The most straightforward solution is to create a separate Chrome user/profile for your work account. It's a great way to keep your private and organizational accounts completely separate. You can even sync all Chrome settings, extensions, and bookmars though the company account if they allow you to use your own devices.
Unlike Firefox (major pain point btw), you can run Chrome with multiple profiles at once, each in a separate window.
Firefox has had profiles since at least 0.8, released in 2004, when it was renamed from Firebird, more than four and a half years prior to Google Chrome's release. This code, however, was inherited from Netscape Communicator 4, released more than a decade before Google Chrome. Hell, Netscape 4 predates Google!

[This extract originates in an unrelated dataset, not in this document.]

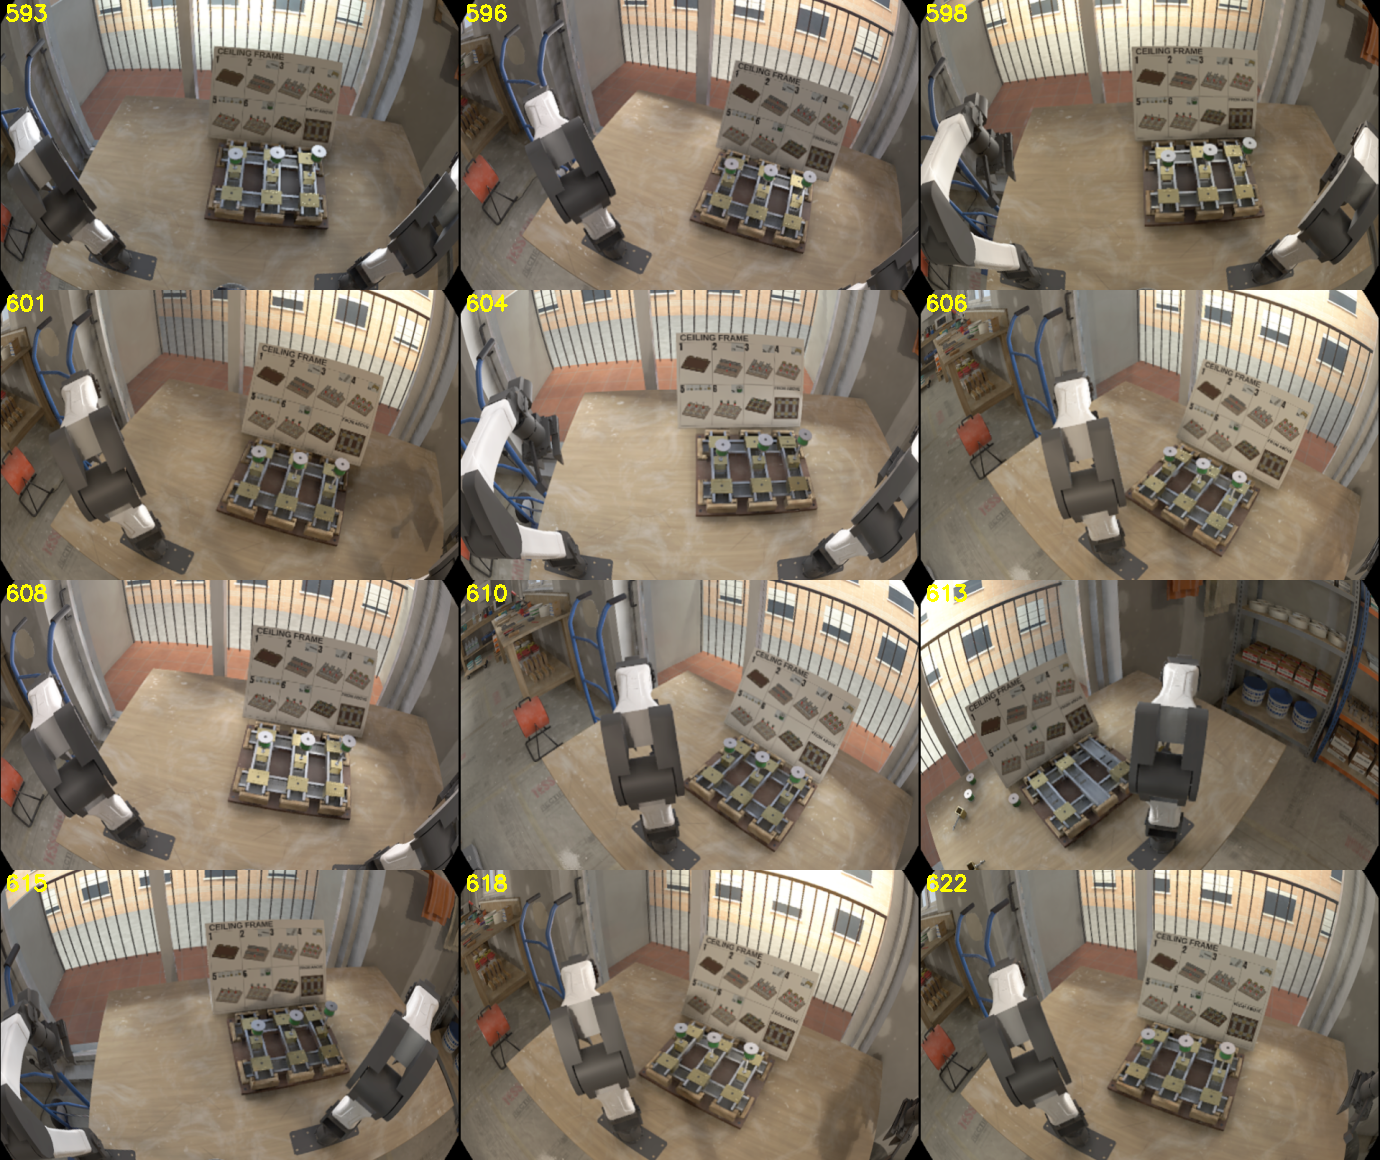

However, since the profile code is so old, it is not accessible from the main interface; it must be accessed via a command line flag. Chrome learned from this mistake and exposed it in the graphical interface.

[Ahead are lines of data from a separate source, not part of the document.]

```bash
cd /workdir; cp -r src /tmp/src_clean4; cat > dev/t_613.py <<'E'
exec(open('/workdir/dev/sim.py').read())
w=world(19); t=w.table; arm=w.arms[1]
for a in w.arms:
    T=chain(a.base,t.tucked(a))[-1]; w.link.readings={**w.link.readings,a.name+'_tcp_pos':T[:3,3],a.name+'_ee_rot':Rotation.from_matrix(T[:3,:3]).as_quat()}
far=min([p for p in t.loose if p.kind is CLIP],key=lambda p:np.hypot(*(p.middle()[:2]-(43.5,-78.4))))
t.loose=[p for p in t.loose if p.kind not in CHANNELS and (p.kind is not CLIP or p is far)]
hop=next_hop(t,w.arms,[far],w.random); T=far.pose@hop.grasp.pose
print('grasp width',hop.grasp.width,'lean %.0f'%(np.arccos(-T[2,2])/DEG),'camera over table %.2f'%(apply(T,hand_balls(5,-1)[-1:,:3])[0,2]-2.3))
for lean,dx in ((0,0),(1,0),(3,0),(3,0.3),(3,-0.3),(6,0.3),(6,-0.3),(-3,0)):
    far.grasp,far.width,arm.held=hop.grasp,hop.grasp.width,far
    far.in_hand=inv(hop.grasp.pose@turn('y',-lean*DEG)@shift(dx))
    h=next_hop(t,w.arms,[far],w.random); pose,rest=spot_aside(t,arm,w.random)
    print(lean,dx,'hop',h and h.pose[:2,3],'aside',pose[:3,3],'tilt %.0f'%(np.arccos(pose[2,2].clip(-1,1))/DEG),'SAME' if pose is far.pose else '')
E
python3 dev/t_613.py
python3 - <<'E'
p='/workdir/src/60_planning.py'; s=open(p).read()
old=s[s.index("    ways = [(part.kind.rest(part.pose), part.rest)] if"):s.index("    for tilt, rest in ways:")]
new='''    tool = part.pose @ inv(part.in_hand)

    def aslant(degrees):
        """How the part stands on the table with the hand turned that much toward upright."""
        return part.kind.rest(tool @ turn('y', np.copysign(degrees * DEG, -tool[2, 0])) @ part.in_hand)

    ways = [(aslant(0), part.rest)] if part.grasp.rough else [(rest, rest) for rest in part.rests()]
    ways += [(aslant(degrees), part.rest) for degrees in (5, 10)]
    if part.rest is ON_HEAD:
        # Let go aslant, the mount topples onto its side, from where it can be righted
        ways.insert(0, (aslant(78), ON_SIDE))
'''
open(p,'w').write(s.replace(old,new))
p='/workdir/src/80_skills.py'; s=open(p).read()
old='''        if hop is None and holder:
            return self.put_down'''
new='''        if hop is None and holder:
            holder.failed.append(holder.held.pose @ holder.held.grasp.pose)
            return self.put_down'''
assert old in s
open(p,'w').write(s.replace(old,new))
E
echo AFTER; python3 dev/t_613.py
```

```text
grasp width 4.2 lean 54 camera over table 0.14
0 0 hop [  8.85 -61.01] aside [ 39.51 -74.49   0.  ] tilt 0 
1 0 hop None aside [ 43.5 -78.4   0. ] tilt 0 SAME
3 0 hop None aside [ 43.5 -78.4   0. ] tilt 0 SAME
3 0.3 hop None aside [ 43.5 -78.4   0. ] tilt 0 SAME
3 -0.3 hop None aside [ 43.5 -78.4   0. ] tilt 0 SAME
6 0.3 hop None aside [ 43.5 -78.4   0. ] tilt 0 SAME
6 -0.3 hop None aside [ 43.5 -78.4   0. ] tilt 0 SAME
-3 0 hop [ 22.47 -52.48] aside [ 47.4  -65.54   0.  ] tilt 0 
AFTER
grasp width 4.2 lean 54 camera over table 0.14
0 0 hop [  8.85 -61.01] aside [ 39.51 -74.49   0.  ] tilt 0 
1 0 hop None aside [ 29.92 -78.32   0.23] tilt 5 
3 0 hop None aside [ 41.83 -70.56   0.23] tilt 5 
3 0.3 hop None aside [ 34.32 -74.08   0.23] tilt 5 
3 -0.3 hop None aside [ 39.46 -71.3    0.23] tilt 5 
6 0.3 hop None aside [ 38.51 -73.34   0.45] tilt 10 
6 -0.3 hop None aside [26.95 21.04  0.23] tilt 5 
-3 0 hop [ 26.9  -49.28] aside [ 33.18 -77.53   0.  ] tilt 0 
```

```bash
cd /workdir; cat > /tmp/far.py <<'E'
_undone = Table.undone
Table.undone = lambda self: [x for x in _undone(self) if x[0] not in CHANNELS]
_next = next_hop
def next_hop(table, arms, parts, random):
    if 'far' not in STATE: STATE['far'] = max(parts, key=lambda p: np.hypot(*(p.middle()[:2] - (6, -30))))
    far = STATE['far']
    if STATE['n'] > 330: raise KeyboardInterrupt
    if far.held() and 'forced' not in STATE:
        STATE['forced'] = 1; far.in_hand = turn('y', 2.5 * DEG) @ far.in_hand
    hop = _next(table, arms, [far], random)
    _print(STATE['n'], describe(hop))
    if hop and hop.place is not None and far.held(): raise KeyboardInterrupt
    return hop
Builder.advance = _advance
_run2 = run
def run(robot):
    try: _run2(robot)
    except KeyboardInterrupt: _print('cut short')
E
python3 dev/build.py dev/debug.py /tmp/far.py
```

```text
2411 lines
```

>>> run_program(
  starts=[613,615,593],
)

It is utterly false however to say that Firefox does not support profiles.
Ah, yes, I forgot to mention that. This is basically Firefox learning from Chrome's mistakes after 10 years, just as Chrome learned from Netscape's mistakes. Chrome added in-browser support to profiles, then Firefox added preference and add-on sharing.
That's a good suggestion, but I just don't need or want to maintain two sets of bookmarks, install each plugin twice, configure each setting in two places, etc. But I guess I'll have to... sigh.
You could use the work profile you create exclusively for gmail and analytics, etc. That is, you could leave that profile pretty plain, not mainting bookmarks and plugins for it.
Unlike Firefox (major pain point btw), you can run Chrome with multiple profiles at once, each in a separate window.